Şehirde vatandaşların güvenlik ve huzurunun sağlanması için yürüttüğü mesai ile birlikte, Diyarbakır'ın kritik noktalarına kurdurduğu kameralardan da gece geç saatlere kadar makam odasındaki dev ekranda sokaklardaki gelişmeleri takip ediyordu.
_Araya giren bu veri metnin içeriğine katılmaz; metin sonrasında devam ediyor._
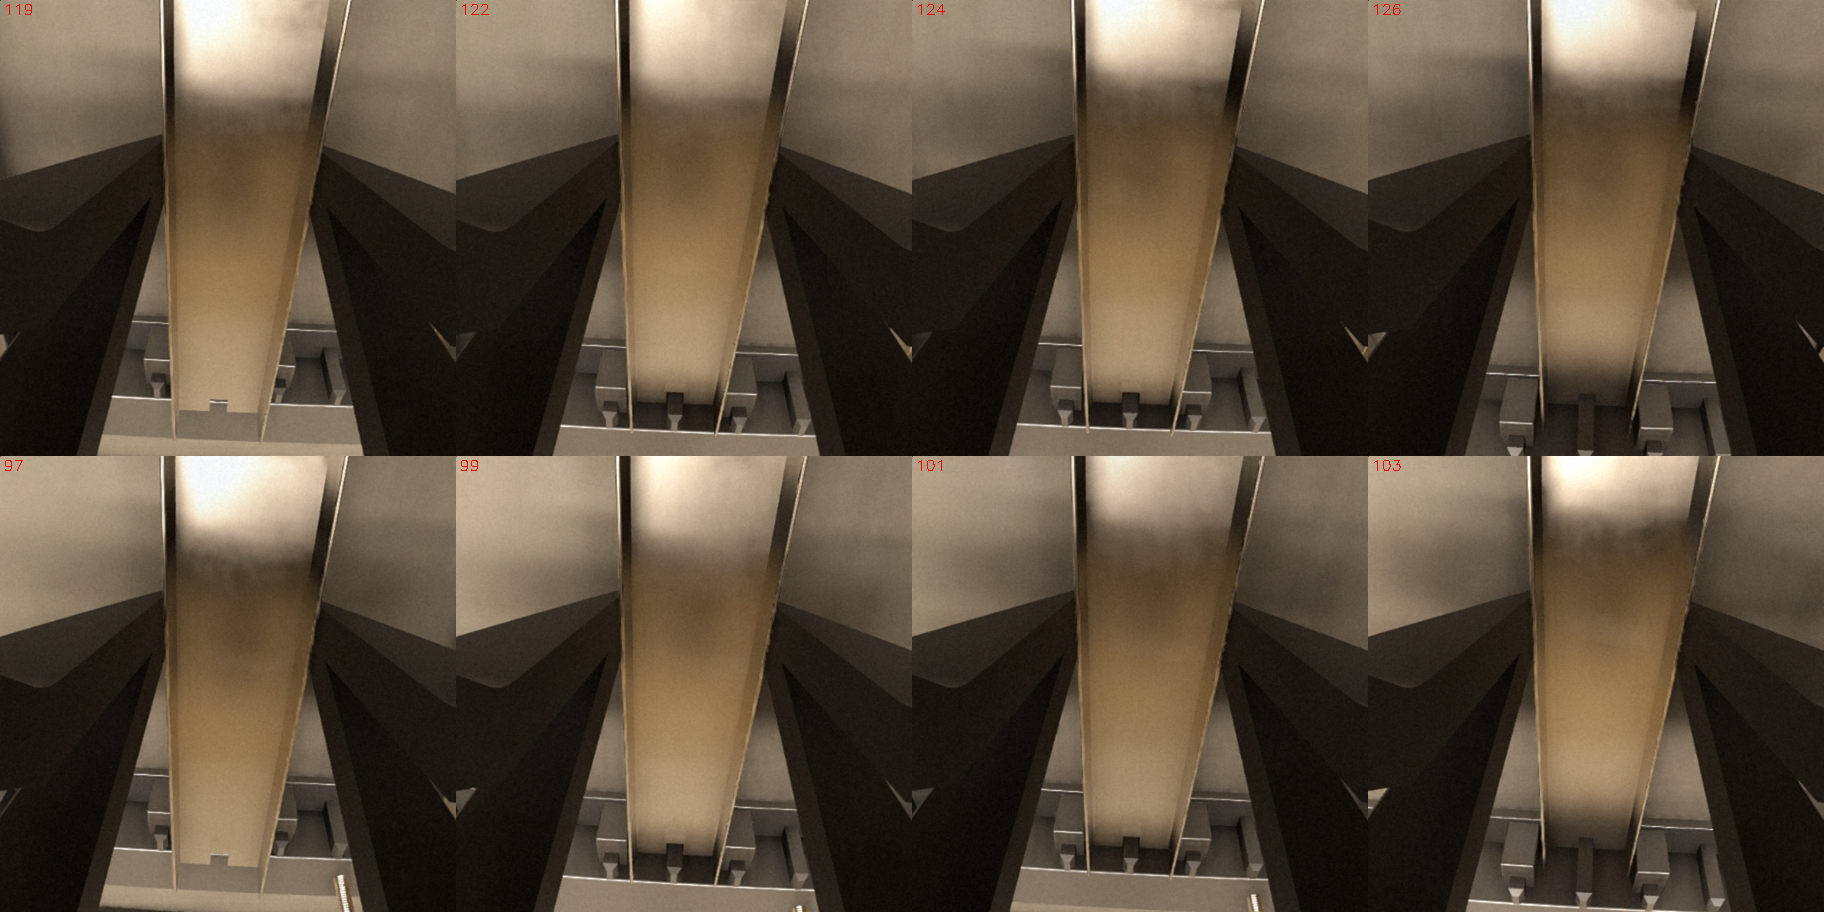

Ve 24 Ocak 2001... Elektriklerin kesilmesiyle pusuya düşürülen Gaffar Okan da bir kumpasın şehidi olmuştu…

 

“Gelelim Günümüze…”


Peki bu kadar karamsar bir tarihi neden paylaştık?

‘Anlayana sivri sinek saz, anlamayana davul zurna az’ kabilinden bizimkisi aslında…


Yazımızın girişinde demiştik ya, ‘hatalar tekerrür eder’ diye…


Bu milletin bir kesimi, ‘devlet’ politikası ile ‘parti’ politikasının farkını uzun süre anlamadı.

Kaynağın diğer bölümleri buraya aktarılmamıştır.